Note that according to the manual for my Weston Master II, the angled
grey card method you note as incorrect is in fact the correct way to use
a grey card.
On a Luminance scale, L=50% is at 18% grey and Zone V by default. Of
course, you can always put Zone V elsewhere, but that makes for about
the best starting point one can hope for.
-Adam
graywolf wrote:
Another one of those Internet myths. When first I heard that one I
wrote Sekonic and asked. They understandably did not bother to answer,
so I went out with my gray card and my Sekonic L-308B and checked it
out. Interestingly enough an incident reading, and a properly done
Kodak gray card reading, gave exactly the same exposure.

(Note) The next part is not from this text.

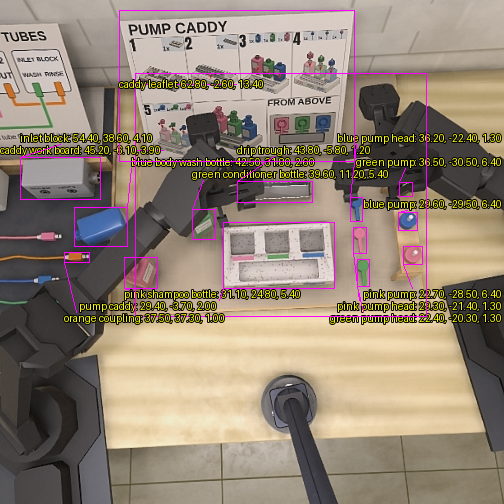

However if I did the gray card reading as I have seen suggested on
those same Internet sites, with the card angled between the meter and
the light, instead of perpendicular to the meter, guess what? Yep I
got something like a 12.5-13% gray reading. If you use your meter and
gray card incorrectly you get an incorrect reading. Then because you
are another one of those experts you tell everyone they are fools and
that their meters are not calibrated to 18%. BTW if you do not have an
incident light meter to compare to how can you tell what your
reflected light meter (dedicated or built into your camera) is
calibrated to? The difference between 12.5% and 18% is less than 1/2
stop, you probably would not notice the difference except in the most
critical situations. Also meters are actually calibrated with a
calibrated light source, not by measuring a reflectance, gray or
otherwise.
Now lets take that 18% = Zone V thing that AA lobbied so hard for . If
we put Zone X at 100%, it can not be any higher than that by
definition (of course you can chose to burn it completely out if you
want). Then Zone V is 3.12% reflectance. Your 12.5% would be Zone VII.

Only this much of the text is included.